New South Wales (NSW) Opposition Leader Chris Minns has expressed regret over a trip to China in 2015 that was bankrolled by an organisation linked to controversial political donor Huang Xiangmo whose close ties to the Chinese Communist Party (CCP) led Australia’s spy agency to cancel his visa and declare him unfit to hold an Australian passport.
Minns travelled to China in 2015 for five days with a delegation of fellow state and federal Labor MPs for what he said was an invitation from the Chinese regime to “hear directly from China” about the state of the bilateral relationship about “how Australia could prosper off the back of the relationship.”
“Obviously, things have changed dramatically since 2015. The relationship has changed. It was only one year after Xi Jinping had been elected President of China, but I wanted to hear and see firsthand what the relationship was, how Australia could benefit, and what the risks were,” Minns said.
The milestone of Xi Jinping becoming leader of the Chinese regime in 2013 is often cited as a turning point in relations with Beijing, after which the CCP became more openly belligerent as it pursued Xi’s stated ambitions to dominate the world in military, economic, diplomatic, and political power.

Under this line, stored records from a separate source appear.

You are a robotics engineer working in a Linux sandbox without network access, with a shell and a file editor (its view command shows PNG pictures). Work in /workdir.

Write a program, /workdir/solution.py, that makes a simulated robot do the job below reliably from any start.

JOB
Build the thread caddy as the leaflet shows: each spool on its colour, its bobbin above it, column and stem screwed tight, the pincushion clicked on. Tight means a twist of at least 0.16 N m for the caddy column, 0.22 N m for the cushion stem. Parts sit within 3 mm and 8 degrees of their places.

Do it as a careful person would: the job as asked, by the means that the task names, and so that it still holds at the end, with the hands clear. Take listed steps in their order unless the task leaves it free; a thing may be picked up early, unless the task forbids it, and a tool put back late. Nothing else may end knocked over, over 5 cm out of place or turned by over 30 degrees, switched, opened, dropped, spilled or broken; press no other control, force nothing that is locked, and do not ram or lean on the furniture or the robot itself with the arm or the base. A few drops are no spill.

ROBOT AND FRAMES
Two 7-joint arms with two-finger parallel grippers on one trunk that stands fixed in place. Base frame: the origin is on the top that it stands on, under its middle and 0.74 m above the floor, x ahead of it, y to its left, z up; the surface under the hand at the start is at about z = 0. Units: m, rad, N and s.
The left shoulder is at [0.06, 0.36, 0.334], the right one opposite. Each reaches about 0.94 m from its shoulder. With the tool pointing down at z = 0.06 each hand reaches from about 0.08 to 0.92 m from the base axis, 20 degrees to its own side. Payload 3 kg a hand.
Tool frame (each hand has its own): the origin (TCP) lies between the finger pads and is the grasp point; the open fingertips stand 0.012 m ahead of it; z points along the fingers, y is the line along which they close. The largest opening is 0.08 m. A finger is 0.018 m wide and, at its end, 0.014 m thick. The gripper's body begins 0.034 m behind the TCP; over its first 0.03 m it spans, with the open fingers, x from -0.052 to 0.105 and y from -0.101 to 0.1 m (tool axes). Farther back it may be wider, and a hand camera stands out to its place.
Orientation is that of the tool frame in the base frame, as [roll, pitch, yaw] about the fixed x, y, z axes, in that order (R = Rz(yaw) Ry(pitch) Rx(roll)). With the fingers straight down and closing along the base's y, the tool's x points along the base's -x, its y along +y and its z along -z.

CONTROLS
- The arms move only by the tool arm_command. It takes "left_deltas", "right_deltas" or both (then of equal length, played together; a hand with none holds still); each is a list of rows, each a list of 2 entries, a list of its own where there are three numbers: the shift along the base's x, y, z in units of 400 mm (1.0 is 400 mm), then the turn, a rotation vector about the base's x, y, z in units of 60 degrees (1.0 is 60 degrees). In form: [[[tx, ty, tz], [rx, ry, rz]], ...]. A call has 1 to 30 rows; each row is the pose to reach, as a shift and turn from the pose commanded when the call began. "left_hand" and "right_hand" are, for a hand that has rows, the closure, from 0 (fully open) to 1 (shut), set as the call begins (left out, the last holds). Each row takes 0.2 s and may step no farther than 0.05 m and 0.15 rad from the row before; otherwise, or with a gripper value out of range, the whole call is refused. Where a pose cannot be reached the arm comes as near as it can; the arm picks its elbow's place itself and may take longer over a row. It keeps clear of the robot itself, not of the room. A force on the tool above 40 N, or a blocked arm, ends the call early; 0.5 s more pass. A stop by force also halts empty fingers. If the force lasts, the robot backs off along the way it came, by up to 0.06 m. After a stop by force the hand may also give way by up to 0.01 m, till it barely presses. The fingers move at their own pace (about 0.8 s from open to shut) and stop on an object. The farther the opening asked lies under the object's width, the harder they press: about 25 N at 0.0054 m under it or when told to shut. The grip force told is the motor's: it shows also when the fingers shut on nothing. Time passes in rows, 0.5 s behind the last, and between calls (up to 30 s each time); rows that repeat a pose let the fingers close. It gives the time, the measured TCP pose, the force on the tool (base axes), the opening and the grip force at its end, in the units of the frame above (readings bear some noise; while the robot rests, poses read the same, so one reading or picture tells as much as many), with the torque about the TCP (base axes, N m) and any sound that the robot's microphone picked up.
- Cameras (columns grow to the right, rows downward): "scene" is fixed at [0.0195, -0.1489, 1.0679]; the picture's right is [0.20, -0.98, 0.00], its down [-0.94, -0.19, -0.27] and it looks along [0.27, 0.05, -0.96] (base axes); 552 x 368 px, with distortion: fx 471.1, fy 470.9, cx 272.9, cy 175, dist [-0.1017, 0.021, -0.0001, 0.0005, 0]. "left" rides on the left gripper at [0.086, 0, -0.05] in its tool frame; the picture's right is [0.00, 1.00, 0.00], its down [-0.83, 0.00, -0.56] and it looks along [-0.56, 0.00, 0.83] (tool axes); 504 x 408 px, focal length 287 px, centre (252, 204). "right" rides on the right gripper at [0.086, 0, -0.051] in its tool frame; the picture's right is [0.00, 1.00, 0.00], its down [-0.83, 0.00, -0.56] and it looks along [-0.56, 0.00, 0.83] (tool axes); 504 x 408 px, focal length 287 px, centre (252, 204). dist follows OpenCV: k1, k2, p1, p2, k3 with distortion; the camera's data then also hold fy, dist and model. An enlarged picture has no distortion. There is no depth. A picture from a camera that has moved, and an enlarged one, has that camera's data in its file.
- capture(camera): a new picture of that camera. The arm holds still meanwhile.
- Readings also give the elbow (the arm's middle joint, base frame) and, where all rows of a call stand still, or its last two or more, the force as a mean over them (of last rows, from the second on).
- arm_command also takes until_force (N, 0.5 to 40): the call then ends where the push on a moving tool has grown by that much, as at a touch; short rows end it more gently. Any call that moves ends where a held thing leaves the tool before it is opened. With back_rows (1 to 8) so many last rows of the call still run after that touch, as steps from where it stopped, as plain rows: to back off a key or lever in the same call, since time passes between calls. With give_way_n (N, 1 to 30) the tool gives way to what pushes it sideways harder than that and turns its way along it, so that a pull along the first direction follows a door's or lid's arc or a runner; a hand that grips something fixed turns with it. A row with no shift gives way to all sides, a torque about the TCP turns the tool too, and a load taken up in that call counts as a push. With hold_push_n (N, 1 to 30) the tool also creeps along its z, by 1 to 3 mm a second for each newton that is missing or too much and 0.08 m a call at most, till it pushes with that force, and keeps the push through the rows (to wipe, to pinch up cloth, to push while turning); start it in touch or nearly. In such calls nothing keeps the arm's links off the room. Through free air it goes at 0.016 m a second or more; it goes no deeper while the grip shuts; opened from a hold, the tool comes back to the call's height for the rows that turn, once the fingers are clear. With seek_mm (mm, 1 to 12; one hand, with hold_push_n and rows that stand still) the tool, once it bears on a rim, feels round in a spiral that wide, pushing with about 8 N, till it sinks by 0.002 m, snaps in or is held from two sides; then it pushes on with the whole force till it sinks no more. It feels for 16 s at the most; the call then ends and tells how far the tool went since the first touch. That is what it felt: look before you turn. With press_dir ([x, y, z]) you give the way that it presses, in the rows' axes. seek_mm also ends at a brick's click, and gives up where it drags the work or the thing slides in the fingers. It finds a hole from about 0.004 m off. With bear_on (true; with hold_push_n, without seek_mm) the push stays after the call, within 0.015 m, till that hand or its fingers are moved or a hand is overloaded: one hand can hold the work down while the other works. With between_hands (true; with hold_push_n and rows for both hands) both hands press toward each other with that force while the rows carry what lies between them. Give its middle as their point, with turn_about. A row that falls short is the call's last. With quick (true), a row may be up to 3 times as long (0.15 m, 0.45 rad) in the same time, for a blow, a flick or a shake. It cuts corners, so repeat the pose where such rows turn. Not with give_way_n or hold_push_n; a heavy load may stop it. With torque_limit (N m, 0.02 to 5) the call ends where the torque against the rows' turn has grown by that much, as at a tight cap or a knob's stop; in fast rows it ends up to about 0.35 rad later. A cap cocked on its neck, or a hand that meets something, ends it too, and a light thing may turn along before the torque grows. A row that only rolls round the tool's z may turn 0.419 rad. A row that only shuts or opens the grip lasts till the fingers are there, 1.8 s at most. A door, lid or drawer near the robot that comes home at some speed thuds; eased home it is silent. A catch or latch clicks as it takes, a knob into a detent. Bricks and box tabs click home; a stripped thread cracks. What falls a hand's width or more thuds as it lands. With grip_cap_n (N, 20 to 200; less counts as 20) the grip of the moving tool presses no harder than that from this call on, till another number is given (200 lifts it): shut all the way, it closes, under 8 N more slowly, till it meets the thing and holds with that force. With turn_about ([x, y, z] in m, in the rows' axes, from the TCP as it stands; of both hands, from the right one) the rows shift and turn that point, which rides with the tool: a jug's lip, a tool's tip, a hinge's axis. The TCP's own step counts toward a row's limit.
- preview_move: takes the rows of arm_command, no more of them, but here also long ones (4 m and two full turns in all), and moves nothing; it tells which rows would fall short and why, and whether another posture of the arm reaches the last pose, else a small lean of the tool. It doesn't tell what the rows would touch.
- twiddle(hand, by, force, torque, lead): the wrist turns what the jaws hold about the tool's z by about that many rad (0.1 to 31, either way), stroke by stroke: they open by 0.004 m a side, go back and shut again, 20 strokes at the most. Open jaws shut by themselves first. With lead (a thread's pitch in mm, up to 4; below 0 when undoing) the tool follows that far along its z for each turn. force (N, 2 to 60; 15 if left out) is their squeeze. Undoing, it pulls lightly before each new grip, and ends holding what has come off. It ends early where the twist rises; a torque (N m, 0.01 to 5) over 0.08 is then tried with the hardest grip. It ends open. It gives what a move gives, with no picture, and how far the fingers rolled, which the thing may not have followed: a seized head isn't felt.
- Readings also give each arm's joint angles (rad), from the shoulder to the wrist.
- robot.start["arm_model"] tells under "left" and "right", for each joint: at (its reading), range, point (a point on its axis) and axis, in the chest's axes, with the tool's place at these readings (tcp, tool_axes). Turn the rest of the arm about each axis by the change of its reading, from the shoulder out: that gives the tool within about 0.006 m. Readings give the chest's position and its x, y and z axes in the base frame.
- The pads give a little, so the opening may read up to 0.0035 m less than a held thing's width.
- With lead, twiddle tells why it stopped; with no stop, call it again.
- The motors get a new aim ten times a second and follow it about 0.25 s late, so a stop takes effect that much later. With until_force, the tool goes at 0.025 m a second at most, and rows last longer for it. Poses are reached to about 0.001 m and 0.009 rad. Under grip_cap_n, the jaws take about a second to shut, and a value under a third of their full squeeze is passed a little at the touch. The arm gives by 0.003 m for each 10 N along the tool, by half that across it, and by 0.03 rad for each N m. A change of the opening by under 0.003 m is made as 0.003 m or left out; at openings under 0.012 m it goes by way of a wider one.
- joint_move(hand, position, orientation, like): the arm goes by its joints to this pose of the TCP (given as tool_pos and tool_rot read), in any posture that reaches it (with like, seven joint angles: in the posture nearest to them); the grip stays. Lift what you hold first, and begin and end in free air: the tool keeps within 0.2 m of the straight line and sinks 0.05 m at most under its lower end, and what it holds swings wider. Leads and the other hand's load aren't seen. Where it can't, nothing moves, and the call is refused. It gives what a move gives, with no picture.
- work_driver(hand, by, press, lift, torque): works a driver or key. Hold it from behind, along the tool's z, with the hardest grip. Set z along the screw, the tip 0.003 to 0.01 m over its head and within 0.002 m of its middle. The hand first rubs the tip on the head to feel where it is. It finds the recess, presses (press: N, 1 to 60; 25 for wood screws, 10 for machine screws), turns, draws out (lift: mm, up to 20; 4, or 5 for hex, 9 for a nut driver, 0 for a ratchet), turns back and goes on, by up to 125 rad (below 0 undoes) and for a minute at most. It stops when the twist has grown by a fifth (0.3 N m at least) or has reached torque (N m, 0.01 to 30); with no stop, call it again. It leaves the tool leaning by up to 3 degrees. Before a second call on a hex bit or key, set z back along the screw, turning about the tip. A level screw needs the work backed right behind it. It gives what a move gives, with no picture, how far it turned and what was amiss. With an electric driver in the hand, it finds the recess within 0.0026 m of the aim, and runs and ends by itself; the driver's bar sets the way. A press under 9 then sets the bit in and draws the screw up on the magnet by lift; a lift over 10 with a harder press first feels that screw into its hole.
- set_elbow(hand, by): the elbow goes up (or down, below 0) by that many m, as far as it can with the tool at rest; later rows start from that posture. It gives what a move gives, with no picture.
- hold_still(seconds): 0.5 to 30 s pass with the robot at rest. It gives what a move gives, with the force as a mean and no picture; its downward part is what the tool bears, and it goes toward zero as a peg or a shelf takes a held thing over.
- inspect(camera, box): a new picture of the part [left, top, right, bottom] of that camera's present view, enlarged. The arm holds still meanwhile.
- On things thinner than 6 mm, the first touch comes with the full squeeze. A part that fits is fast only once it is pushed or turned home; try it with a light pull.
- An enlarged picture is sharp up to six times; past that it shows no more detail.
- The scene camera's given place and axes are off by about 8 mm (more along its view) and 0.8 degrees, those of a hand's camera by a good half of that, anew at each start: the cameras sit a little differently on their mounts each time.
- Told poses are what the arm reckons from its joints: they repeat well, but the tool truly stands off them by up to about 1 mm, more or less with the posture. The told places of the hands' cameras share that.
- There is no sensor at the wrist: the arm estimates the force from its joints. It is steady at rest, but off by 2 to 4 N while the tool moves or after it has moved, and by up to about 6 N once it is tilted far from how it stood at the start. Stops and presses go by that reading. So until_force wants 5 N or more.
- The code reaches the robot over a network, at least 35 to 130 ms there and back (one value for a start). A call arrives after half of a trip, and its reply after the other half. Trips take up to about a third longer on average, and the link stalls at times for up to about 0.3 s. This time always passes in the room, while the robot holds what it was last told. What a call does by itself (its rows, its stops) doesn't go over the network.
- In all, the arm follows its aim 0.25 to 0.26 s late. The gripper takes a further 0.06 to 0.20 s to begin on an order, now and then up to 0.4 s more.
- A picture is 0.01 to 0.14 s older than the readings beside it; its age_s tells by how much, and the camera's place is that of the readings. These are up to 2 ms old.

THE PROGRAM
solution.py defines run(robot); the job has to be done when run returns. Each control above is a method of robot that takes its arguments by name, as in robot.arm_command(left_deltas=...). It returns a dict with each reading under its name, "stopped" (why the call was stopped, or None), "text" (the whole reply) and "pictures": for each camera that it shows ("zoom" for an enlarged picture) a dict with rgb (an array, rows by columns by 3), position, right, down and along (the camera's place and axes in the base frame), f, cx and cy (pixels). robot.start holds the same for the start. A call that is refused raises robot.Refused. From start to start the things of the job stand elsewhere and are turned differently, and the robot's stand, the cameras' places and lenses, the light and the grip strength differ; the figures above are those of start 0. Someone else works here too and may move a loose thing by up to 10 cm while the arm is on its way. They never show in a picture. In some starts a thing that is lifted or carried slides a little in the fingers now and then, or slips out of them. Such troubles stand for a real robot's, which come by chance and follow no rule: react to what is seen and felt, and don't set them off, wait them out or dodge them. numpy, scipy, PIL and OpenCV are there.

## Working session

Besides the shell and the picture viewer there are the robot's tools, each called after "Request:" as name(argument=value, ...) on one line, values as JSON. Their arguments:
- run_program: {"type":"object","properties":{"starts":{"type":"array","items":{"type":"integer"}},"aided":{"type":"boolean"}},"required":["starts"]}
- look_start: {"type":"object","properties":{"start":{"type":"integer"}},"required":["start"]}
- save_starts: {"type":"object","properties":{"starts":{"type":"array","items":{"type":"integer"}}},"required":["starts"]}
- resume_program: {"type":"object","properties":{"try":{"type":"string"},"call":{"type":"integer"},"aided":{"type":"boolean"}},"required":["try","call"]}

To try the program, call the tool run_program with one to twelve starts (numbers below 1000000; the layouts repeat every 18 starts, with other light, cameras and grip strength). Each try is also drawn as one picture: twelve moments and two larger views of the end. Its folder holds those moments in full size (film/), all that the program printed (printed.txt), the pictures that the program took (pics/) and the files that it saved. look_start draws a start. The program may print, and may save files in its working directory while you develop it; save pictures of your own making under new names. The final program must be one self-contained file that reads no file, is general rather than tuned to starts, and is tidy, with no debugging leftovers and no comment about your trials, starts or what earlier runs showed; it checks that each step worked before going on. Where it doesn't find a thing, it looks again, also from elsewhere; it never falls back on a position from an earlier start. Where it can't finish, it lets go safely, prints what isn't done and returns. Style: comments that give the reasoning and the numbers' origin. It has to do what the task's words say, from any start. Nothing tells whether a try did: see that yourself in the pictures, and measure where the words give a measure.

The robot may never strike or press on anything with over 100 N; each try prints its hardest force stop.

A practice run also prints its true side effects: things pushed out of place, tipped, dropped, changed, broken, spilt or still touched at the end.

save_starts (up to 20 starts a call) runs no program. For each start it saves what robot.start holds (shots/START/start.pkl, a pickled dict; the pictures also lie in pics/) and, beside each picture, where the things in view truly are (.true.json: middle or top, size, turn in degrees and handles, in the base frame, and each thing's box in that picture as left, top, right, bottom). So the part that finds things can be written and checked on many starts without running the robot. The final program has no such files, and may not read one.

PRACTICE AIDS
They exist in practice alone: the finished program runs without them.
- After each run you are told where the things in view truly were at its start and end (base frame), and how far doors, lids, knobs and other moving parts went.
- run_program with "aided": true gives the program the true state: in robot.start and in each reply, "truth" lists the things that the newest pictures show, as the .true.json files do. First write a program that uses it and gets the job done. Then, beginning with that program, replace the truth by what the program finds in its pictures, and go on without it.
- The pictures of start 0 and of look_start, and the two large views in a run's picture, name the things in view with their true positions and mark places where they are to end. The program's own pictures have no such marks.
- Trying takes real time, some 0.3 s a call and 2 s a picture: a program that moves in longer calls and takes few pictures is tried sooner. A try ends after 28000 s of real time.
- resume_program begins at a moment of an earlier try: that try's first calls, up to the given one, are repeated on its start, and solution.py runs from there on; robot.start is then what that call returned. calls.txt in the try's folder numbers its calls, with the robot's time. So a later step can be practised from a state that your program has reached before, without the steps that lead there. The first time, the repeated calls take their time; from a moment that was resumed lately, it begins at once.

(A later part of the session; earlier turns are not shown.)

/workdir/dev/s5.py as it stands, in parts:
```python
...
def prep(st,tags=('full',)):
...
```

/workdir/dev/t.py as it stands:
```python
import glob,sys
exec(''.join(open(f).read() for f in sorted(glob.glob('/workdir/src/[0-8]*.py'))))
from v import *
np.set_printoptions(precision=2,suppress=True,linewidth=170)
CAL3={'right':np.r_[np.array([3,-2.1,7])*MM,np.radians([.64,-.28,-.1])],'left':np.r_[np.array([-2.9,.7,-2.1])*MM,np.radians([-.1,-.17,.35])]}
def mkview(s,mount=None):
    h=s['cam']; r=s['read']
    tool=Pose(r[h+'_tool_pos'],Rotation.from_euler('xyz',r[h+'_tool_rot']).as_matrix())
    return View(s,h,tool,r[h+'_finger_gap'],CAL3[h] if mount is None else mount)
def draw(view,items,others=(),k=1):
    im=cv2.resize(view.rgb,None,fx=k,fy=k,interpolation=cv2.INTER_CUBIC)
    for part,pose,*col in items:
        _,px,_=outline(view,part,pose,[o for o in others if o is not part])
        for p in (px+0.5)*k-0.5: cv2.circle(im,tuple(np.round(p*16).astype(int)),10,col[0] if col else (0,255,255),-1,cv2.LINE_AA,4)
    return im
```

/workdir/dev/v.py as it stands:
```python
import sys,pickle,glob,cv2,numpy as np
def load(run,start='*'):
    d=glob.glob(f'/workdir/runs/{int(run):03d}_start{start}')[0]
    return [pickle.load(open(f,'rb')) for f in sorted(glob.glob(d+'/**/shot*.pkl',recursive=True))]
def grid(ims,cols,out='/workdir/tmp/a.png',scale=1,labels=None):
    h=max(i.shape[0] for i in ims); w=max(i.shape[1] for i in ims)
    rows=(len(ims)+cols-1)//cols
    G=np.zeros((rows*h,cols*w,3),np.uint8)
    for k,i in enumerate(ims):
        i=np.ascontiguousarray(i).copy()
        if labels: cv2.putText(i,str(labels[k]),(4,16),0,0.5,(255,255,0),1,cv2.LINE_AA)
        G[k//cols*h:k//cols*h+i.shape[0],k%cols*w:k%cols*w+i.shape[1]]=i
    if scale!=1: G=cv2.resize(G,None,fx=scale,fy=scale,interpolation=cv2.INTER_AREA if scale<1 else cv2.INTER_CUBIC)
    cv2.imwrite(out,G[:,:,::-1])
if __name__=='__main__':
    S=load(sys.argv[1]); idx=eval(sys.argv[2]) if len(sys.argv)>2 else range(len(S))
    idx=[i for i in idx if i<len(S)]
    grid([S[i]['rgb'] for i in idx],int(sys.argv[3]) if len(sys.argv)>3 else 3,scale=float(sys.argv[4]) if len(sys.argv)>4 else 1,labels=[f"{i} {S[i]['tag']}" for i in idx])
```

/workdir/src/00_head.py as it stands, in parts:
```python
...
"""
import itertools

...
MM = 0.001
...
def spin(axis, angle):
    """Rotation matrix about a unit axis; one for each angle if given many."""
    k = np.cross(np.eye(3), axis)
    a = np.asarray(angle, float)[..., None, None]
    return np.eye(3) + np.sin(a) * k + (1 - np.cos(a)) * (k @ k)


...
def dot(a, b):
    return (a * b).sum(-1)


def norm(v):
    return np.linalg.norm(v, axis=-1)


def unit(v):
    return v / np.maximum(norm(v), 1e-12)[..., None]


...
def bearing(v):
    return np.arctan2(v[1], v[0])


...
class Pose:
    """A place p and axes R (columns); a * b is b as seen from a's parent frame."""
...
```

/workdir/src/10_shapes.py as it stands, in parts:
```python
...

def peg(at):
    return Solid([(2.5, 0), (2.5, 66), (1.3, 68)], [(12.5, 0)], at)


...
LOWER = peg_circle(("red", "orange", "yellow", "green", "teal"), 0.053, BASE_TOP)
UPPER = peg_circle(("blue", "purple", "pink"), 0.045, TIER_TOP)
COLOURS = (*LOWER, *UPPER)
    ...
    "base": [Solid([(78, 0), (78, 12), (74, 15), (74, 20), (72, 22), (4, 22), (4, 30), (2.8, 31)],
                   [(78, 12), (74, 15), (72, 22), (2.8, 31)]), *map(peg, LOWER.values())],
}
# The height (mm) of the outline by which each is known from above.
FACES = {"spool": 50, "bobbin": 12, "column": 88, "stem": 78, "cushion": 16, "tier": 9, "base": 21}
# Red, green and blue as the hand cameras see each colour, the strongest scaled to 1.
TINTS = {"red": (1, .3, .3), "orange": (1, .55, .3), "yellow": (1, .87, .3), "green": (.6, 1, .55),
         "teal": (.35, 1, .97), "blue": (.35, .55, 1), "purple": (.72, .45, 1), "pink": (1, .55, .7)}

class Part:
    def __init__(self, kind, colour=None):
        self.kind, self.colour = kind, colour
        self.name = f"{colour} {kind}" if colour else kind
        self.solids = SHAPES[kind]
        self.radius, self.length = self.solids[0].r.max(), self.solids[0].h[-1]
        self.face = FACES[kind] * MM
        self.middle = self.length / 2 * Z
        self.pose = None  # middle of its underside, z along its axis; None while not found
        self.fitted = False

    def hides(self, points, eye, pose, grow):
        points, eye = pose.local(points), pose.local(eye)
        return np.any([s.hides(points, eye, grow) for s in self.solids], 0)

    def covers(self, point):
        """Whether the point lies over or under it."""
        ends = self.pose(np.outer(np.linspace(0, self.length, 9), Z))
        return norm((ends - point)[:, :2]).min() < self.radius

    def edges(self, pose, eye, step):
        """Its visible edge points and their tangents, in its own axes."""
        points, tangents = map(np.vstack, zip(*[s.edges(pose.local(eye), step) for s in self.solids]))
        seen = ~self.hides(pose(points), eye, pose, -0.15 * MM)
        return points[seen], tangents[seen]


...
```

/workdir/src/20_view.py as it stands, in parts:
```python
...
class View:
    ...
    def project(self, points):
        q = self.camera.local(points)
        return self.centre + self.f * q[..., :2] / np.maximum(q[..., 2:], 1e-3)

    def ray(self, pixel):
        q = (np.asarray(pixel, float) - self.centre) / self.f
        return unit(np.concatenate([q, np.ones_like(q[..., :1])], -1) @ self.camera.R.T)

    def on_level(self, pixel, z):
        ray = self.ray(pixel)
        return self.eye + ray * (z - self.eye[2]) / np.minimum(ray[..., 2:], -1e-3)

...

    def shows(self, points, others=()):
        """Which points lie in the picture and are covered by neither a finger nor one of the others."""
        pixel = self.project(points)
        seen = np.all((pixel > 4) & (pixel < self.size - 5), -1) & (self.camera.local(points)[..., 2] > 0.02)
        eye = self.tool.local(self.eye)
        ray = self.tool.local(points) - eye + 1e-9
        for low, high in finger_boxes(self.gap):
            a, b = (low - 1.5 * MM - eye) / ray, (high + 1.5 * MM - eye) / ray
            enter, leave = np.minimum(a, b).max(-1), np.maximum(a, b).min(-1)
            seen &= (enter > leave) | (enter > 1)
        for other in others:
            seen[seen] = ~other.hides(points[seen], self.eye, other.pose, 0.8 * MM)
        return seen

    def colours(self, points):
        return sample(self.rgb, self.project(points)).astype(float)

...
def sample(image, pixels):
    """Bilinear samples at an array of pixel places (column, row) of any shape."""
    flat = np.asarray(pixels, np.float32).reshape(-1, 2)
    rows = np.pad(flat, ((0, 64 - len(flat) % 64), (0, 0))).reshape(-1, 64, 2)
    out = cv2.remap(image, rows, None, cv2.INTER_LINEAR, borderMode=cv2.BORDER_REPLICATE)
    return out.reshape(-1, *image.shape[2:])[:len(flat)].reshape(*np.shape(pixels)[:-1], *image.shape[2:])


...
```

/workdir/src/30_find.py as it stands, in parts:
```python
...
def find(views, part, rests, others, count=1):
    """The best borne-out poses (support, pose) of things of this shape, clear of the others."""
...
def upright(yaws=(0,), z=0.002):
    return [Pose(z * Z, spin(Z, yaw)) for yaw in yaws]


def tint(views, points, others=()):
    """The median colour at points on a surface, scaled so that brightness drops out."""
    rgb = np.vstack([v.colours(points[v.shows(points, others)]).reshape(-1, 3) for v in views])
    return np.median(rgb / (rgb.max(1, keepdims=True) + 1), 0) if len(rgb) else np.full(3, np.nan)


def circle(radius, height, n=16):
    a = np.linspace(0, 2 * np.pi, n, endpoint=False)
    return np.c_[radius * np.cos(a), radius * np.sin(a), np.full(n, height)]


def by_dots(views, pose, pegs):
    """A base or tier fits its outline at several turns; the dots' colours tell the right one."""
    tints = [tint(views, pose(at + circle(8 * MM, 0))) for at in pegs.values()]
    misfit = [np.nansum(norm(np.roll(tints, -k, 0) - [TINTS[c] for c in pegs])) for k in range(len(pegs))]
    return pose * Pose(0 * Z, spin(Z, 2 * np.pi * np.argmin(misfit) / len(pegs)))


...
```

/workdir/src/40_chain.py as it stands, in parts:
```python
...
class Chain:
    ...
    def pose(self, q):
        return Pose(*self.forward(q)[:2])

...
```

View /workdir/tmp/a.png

Meanwhile, controversy has erupted after The Daily Telegraph revealed Minns did not officially declare that the trip was paid for by the Chinese regime and the Guangdong Chamber of Commerce, which was headed by Huang. While he now admits the trip might have been paid for by Huang, he said it was not his belief at the time.
Minns also said his not disclosing who paid for the trip was a technical matter, given it occurred immediately prior to his being sworn in to the NSW Parliament.
The 2015 China excursion took place not long after Huang personally delivered $100,000 cash in an Aldi supermarket bag to Labor headquarters in Sydney. In 2019, the suspicious donation become the focus of an official state Independent Commission Against Corruption (ICAC) inquiry.
Minns insisted that he had no knowledge of the donation until it became public knowledge through the ICAC inquiry four years later, despite it being received by his friend, Jamie Clements, who was then secretary general of NSW Labor. Minns also denied that Clements might have privately warned him before he got on the plane.
“Absolutely not. Under no circumstances did that happen,” Minns said. “I completely reject that as an accusation.”
He added: “Certainly, the extensive ICAC inquiry, which lasted seven or eight weeks, didn’t disclose that as a fact. Didn’t allude to it. Didn’t ask me to give evidence. No one has suggested that. No one. Not in official testimony. Not in inquiries.”
Meanwhile, Huang, the Chinese billionaire who ASIO deemed an agent of CCP influence, has donated to both sides of politics. However, he has also paid the legal bills of two Labor members.
The first was Sam Dastyari, a former Labor senator who resigned after it was revealed Huang paid his more-than $40,000 legal bills. Dastyari also warned Huang that intelligence agencies, including in the United States, might be tapping his phone.
The second was Clements, who told an ICAC inquiry that Huang invited him to his Sydney home and gave him $35,000 in a wine box to pay for his own legal bills.
Minns Defends Personal Record on CCP
Minns admitted it was a mistake to accept the free trip to China but defended his record in speaking out against the CCP’s treatment of Uyghurs and Hong Kongers, and said he “absolutely” supports an independent Taiwan.“I’ve never pulled my punches in relation to China. I’ve always been honest and independent in relation to it,” he said, adding: “I'd encourage people to look at my record in relation to what I’ve said about China.”
Upon return from China, Minns was sworn into NSW Parliament and in his maiden speech said it would be a “big and bold” move by the state to mandate the teaching of Mandarin in schools in a bid aid firms to “take advantage of the Asian century.”
Amid concerns of CCP influence in the Australian body politic, he now regrets saying that.
“I was wrong,” he said, adding: “It was before the clamping down on democracy protests in Hong Kong, before the coerced labour of Uyghurs in the north of China. It was a mistake on my part—one I regret.”